Despite defendant’s contentions, there was substantial evidence that defendant choked the victim unconscious, including the victim’s testimony that defendant choked her so hard she could not breathe. As he was doing so, he told her to “Go to sleep,” and the next thing she remembered was waking up to defendant’s running around the apartment in a panic, indicating defendant had choked her unconscious. The victim testified she suffered a sore throat and bruises on her neck, chest, and arms, indicating the severity of the altercation.
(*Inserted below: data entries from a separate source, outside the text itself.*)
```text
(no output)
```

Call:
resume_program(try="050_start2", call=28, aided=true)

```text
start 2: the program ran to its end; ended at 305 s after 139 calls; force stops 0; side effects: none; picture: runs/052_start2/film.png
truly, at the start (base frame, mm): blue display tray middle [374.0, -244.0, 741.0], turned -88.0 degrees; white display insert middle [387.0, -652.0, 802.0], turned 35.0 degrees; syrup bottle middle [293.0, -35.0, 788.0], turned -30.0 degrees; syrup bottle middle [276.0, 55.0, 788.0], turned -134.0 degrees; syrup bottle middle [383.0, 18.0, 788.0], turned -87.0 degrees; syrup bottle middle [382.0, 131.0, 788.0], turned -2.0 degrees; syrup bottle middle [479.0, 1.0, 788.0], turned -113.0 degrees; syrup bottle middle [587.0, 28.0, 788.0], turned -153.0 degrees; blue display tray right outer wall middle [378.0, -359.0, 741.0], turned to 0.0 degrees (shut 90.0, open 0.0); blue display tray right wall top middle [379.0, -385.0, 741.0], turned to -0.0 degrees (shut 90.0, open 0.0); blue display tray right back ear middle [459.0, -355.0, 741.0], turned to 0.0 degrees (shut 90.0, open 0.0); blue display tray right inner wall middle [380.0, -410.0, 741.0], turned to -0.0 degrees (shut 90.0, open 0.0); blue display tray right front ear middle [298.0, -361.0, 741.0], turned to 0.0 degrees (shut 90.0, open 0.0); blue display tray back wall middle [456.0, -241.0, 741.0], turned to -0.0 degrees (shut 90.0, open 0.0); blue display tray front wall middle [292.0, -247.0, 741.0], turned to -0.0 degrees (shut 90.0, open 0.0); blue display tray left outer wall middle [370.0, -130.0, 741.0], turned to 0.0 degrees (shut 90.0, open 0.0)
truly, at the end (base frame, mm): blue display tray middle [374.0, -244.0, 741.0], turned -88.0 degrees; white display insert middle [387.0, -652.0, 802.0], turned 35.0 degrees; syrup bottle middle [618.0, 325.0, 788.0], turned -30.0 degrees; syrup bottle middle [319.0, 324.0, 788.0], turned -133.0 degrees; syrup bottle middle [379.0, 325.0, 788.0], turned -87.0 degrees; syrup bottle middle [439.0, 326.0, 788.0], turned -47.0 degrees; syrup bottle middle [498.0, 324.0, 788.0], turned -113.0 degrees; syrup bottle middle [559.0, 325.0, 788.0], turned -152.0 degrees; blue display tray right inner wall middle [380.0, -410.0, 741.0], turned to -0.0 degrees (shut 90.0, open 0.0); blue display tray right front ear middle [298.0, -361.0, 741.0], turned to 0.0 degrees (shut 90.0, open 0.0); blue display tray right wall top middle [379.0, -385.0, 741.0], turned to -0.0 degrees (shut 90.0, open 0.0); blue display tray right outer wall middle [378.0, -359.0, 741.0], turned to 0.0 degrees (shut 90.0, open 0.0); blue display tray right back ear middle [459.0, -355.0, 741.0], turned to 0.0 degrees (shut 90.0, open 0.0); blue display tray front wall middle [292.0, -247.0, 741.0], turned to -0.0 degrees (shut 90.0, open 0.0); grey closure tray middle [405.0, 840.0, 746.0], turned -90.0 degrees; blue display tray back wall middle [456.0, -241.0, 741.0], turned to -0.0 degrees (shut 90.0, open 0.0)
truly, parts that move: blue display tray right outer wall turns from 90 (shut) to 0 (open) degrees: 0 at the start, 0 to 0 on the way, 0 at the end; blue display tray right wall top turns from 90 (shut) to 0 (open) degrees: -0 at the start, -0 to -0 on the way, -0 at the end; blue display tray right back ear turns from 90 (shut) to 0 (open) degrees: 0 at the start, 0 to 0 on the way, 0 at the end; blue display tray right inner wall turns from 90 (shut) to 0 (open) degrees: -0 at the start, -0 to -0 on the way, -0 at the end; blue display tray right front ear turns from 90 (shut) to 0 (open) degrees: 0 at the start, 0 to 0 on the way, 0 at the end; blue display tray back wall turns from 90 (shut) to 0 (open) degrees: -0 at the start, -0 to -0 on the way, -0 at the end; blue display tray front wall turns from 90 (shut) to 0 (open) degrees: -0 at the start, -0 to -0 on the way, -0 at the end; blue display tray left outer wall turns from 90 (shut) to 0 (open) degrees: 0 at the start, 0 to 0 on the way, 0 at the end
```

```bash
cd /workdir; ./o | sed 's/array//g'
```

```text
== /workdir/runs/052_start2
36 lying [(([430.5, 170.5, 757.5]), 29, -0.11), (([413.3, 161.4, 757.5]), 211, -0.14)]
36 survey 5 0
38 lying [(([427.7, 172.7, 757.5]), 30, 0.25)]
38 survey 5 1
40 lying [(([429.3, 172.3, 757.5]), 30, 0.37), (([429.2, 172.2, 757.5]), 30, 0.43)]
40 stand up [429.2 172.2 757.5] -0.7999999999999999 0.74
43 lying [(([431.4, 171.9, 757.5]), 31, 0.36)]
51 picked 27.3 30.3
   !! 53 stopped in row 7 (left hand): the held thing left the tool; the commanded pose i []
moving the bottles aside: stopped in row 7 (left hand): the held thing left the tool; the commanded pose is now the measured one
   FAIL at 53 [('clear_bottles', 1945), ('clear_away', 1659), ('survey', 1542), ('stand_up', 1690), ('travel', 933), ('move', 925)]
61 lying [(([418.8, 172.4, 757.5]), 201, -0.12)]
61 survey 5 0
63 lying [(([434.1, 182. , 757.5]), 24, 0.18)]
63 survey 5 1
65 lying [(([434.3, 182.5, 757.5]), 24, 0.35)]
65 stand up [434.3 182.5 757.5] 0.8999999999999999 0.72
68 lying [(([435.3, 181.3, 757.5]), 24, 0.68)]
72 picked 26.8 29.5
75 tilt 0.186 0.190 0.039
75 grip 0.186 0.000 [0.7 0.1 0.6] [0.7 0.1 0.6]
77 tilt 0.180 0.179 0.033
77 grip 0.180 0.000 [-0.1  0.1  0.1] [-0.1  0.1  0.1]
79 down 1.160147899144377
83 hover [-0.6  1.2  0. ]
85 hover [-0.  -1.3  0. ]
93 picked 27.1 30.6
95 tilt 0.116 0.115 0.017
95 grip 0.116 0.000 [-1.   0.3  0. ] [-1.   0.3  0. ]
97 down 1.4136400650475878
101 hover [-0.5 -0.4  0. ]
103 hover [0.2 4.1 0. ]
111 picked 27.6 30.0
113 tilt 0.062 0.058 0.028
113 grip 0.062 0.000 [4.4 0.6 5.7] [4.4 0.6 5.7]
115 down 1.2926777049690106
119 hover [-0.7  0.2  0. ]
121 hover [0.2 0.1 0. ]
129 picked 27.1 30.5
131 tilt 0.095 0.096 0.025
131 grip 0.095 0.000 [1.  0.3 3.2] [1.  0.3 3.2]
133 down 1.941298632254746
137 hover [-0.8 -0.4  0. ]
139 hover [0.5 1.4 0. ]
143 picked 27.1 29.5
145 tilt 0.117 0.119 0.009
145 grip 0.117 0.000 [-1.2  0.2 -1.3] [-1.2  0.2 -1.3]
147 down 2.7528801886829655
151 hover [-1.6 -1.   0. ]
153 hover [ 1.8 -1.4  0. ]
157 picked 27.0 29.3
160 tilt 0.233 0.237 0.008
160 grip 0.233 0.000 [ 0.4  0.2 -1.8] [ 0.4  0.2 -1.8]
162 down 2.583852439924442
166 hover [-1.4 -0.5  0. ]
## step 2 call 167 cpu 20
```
The victim’s testimony is corroborated by the daughter’s testimony that the victim told her soon after the incident that defendant had choked her unconscious three times. The daughter also observed bruising and handprints on the victim’s neck, along with bruising on her face and a lump on her head. Officer Townsley testified the victim had redness, swelling, bruising, and bright reddish purple finger marks on her neck, along with a lump on her forehead and bruises on her wrist and biceps. In addition, the victim’s voice was “very low” and raspy, which he found to be consistent with being strangled. The jury was shown photos of the victim’s injuries, which Townsley testified did not “do justice to the [victim’s] injuries.” Under these circumstances, substantial evidence supports the great bodily injury enhancement.
DISPOSITION
The judgment is affirmed.
BUTZ , J.
We concur:
BLEASE , Acting P. J.
DUARTE , J.
[1] Undesignated statutory references are to the Evidence Code.